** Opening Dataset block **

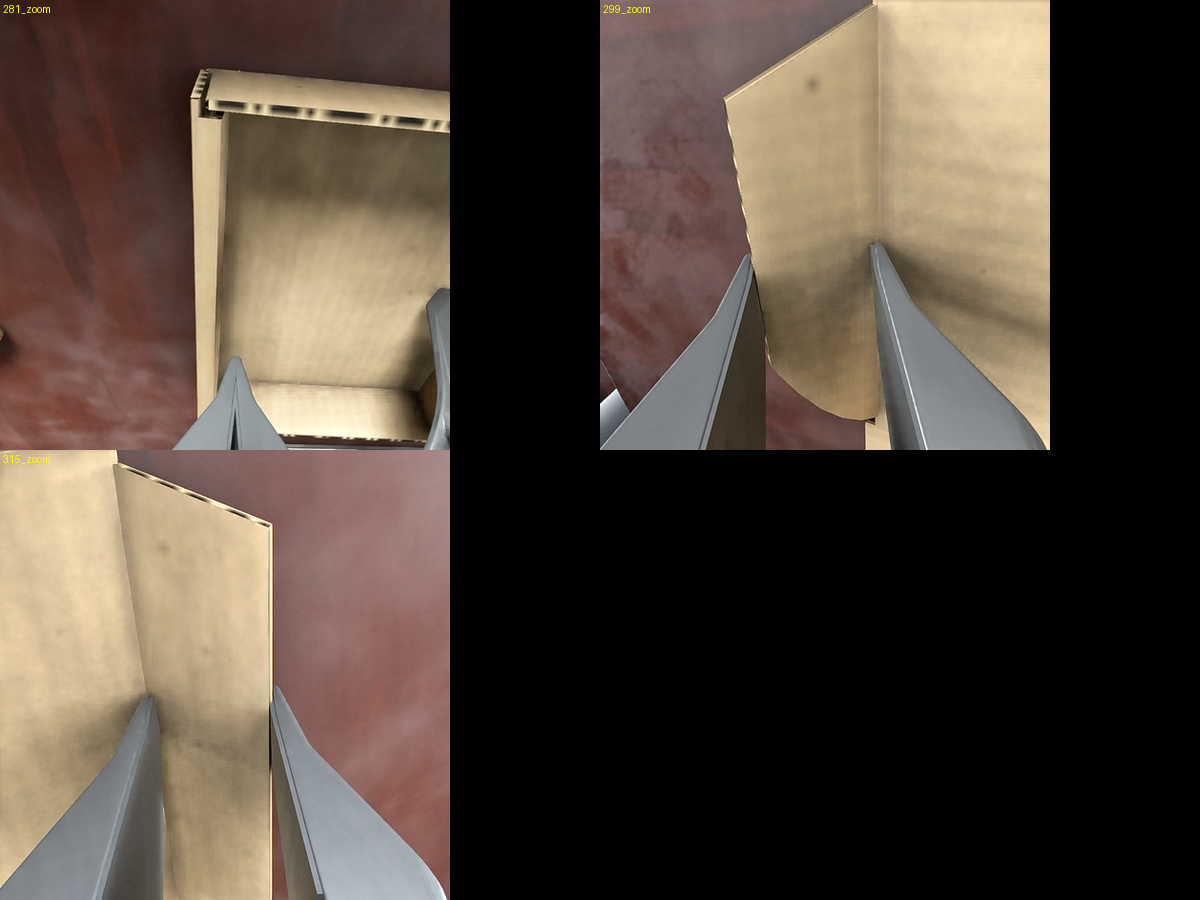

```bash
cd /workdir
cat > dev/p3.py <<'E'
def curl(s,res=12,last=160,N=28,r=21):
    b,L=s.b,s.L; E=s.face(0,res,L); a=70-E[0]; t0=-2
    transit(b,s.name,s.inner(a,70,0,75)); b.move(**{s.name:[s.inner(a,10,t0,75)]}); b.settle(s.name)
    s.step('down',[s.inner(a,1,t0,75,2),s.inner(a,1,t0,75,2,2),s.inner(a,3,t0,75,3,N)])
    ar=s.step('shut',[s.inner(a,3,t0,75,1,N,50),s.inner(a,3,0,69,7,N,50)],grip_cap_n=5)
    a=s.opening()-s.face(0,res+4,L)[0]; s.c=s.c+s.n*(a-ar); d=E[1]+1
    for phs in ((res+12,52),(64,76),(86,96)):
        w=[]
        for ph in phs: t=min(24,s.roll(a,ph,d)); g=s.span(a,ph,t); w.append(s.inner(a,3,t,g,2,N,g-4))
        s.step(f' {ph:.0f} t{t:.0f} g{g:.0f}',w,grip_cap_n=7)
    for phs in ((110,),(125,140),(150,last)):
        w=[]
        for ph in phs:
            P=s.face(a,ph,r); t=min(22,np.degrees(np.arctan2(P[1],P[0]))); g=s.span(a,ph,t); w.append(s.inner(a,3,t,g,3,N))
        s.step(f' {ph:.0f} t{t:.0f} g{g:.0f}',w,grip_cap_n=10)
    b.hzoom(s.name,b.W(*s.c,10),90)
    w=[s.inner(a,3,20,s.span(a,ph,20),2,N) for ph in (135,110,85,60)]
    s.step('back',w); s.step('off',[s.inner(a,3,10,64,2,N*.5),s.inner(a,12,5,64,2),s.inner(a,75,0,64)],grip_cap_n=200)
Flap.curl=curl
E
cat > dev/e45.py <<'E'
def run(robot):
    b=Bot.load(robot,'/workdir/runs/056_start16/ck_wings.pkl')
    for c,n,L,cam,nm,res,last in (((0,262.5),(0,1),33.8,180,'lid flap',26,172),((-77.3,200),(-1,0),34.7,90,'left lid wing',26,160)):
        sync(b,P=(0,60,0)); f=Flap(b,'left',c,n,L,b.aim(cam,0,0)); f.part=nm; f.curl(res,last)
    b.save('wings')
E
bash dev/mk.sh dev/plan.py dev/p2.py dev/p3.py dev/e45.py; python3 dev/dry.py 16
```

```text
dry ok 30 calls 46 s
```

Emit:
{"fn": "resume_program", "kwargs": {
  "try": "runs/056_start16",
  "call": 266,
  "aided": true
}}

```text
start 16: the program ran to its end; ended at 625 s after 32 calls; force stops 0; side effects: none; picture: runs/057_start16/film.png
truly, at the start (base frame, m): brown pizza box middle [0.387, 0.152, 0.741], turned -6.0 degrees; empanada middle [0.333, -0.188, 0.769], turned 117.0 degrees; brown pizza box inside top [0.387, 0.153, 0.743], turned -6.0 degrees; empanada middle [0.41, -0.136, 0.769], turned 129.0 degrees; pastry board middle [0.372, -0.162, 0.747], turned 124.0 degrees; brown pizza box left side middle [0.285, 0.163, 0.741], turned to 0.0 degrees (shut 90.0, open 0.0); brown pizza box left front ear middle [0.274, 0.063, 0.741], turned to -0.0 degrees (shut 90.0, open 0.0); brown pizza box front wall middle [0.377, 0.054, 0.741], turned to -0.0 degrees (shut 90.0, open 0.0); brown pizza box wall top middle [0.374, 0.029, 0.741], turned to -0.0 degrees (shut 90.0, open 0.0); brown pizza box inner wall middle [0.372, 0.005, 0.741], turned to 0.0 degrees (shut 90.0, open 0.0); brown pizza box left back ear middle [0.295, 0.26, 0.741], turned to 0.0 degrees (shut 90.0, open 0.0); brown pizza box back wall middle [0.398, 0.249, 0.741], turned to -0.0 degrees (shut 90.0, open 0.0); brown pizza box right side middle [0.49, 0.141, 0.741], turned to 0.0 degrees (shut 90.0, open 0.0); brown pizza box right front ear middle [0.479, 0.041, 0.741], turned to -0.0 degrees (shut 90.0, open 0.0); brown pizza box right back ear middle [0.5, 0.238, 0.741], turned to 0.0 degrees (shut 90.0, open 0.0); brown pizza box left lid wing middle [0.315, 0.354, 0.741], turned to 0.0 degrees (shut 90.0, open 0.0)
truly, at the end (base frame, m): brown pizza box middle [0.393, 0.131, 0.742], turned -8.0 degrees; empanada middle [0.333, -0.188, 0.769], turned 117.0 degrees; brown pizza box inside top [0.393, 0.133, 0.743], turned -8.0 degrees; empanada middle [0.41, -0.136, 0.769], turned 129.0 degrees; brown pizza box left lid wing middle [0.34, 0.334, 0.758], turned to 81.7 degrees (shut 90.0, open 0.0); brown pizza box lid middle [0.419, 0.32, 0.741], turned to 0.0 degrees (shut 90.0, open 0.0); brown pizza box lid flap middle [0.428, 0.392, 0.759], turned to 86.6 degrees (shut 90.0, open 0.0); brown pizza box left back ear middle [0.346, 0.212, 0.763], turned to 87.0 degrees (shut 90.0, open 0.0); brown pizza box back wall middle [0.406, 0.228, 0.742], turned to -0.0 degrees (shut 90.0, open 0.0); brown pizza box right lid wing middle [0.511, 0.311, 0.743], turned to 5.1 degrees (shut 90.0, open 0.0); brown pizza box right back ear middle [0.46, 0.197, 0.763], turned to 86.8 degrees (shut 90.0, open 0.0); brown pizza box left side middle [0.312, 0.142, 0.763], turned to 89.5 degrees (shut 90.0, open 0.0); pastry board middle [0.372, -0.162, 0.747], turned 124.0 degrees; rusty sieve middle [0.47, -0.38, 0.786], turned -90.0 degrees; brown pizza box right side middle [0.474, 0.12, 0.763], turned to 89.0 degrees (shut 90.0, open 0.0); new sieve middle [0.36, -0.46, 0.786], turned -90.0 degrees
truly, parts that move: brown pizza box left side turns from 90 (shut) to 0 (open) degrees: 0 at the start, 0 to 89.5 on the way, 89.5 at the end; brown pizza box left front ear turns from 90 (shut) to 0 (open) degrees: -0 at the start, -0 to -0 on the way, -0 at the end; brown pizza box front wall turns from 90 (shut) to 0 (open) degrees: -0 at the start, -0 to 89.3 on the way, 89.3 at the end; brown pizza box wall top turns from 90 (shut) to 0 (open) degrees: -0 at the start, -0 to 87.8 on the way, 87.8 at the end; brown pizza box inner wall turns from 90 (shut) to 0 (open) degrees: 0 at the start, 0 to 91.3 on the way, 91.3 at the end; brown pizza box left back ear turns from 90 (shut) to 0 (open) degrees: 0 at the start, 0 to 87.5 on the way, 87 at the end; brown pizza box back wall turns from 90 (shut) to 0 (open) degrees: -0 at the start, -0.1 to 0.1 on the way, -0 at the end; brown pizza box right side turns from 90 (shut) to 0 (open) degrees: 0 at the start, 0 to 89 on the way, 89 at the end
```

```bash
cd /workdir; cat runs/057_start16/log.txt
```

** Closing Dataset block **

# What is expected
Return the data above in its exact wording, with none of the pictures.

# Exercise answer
```bash
cd /workdir
cat > dev/p3.py <<'E'
def curl(s,res=12,last=160,N=28,r=21):
    b,L=s.b,s.L; E=s.face(0,res,L); a=70-E[0]; t0=-2
    transit(b,s.name,s.inner(a,70,0,75)); b.move(**{s.name:[s.inner(a,10,t0,75)]}); b.settle(s.name)
    s.step('down',[s.inner(a,1,t0,75,2),s.inner(a,1,t0,75,2,2),s.inner(a,3,t0,75,3,N)])
    ar=s.step('shut',[s.inner(a,3,t0,75,1,N,50),s.inner(a,3,0,69,7,N,50)],grip_cap_n=5)
    a=s.opening()-s.face(0,res+4,L)[0]; s.c=s.c+s.n*(a-ar); d=E[1]+1
    for phs in ((res+12,52),(64,76),(86,96)):
        w=[]
        for ph in phs: t=min(24,s.roll(a,ph,d)); g=s.span(a,ph,t); w.append(s.inner(a,3,t,g,2,N,g-4))
        s.step(f' {ph:.0f} t{t:.0f} g{g:.0f}',w,grip_cap_n=7)
    for phs in ((110,),(125,140),(150,last)):
        w=[]
        for ph in phs:
            P=s.face(a,ph,r); t=min(22,np.degrees(np.arctan2(P[1],P[0]))); g=s.span(a,ph,t); w.append(s.inner(a,3,t,g,3,N))
        s.step(f' {ph:.0f} t{t:.0f} g{g:.0f}',w,grip_cap_n=10)
    b.hzoom(s.name,b.W(*s.c,10),90)
    w=[s.inner(a,3,20,s.span(a,ph,20),2,N) for ph in (135,110,85,60)]
    s.step('back',w); s.step('off',[s.inner(a,3,10,64,2,N*.5),s.inner(a,12,5,64,2),s.inner(a,75,0,64)],grip_cap_n=200)
Flap.curl=curl
E
cat > dev/e45.py <<'E'
def run(robot):
    b=Bot.load(robot,'/workdir/runs/056_start16/ck_wings.pkl')
    for c,n,L,cam,nm,res,last in (((0,262.5),(0,1),33.8,180,'lid flap',26,172),((-77.3,200),(-1,0),34.7,90,'left lid wing',26,160)):
        sync(b,P=(0,60,0)); f=Flap(b,'left',c,n,L,b.aim(cam,0,0)); f.part=nm; f.curl(res,last)
    b.save('wings')
E
bash dev/mk.sh dev/plan.py dev/p2.py dev/p3.py dev/e45.py; python3 dev/dry.py 16
```

```text
dry ok 30 calls 46 s
```

Emit:
{"fn": "resume_program", "kwargs": {
  "try": "runs/056_start16",
  "call": 266,
  "aided": true
}}

```text
start 16: the program ran to its end; ended at 625 s after 32 calls; force stops 0; side effects: none; picture: runs/057_start16/film.png
truly, at the start (base frame, m): brown pizza box middle [0.387, 0.152, 0.741], turned -6.0 degrees; empanada middle [0.333, -0.188, 0.769], turned 117.0 degrees; brown pizza box inside top [0.387, 0.153, 0.743], turned -6.0 degrees; empanada middle [0.41, -0.136, 0.769], turned 129.0 degrees; pastry board middle [0.372, -0.162, 0.747], turned 124.0 degrees; brown pizza box left side middle [0.285, 0.163, 0.741], turned to 0.0 degrees (shut 90.0, open 0.0); brown pizza box left front ear middle [0.274, 0.063, 0.741], turned to -0.0 degrees (shut 90.0, open 0.0); brown pizza box front wall middle [0.377, 0.054, 0.741], turned to -0.0 degrees (shut 90.0, open 0.0); brown pizza box wall top middle [0.374, 0.029, 0.741], turned to -0.0 degrees (shut 90.0, open 0.0); brown pizza box inner wall middle [0.372, 0.005, 0.741], turned to 0.0 degrees (shut 90.0, open 0.0); brown pizza box left back ear middle [0.295, 0.26, 0.741], turned to 0.0 degrees (shut 90.0, open 0.0); brown pizza box back wall middle [0.398, 0.249, 0.741], turned to -0.0 degrees (shut 90.0, open 0.0); brown pizza box right side middle [0.49, 0.141, 0.741], turned to 0.0 degrees (shut 90.0, open 0.0); brown pizza box right front ear middle [0.479, 0.041, 0.741], turned to -0.0 degrees (shut 90.0, open 0.0); brown pizza box right back ear middle [0.5, 0.238, 0.741], turned to 0.0 degrees (shut 90.0, open 0.0); brown pizza box left lid wing middle [0.315, 0.354, 0.741], turned to 0.0 degrees (shut 90.0, open 0.0)
truly, at the end (base frame, m): brown pizza box middle [0.393, 0.131, 0.742], turned -8.0 degrees; empanada middle [0.333, -0.188, 0.769], turned 117.0 degrees; brown pizza box inside top [0.393, 0.133, 0.743], turned -8.0 degrees; empanada middle [0.41, -0.136, 0.769], turned 129.0 degrees; brown pizza box left lid wing middle [0.34, 0.334, 0.758], turned to 81.7 degrees (shut 90.0, open 0.0); brown pizza box lid middle [0.419, 0.32, 0.741], turned to 0.0 degrees (shut 90.0, open 0.0); brown pizza box lid flap middle [0.428, 0.392, 0.759], turned to 86.6 degrees (shut 90.0, open 0.0); brown pizza box left back ear middle [0.346, 0.212, 0.763], turned to 87.0 degrees (shut 90.0, open 0.0); brown pizza box back wall middle [0.406, 0.228, 0.742], turned to -0.0 degrees (shut 90.0, open 0.0); brown pizza box right lid wing middle [0.511, 0.311, 0.743], turned to 5.1 degrees (shut 90.0, open 0.0); brown pizza box right back ear middle [0.46, 0.197, 0.763], turned to 86.8 degrees (shut 90.0, open 0.0); brown pizza box left side middle [0.312, 0.142, 0.763], turned to 89.5 degrees (shut 90.0, open 0.0); pastry board middle [0.372, -0.162, 0.747], turned 124.0 degrees; rusty sieve middle [0.47, -0.38, 0.786], turned -90.0 degrees; brown pizza box right side middle [0.474, 0.12, 0.763], turned to 89.0 degrees (shut 90.0, open 0.0); new sieve middle [0.36, -0.46, 0.786], turned -90.0 degrees
truly, parts that move: brown pizza box left side turns from 90 (shut) to 0 (open) degrees: 0 at the start, 0 to 89.5 on the way, 89.5 at the end; brown pizza box left front ear turns from 90 (shut) to 0 (open) degrees: -0 at the start, -0 to -0 on the way, -0 at the end; brown pizza box front wall turns from 90 (shut) to 0 (open) degrees: -0 at the start, -0 to 89.3 on the way, 89.3 at the end; brown pizza box wall top turns from 90 (shut) to 0 (open) degrees: -0 at the start, -0 to 87.8 on the way, 87.8 at the end; brown pizza box inner wall turns from 90 (shut) to 0 (open) degrees: 0 at the start, 0 to 91.3 on the way, 91.3 at the end; brown pizza box left back ear turns from 90 (shut) to 0 (open) degrees: 0 at the start, 0 to 87.5 on the way, 87 at the end; brown pizza box back wall turns from 90 (shut) to 0 (open) degrees: -0 at the start, -0.1 to 0.1 on the way, -0 at the end; brown pizza box right side turns from 90 (shut) to 0 (open) degrees: 0 at the start, 0 to 89 on the way, 89 at the end
```

```bash
cd /workdir; cat runs/057_start16/log.txt
```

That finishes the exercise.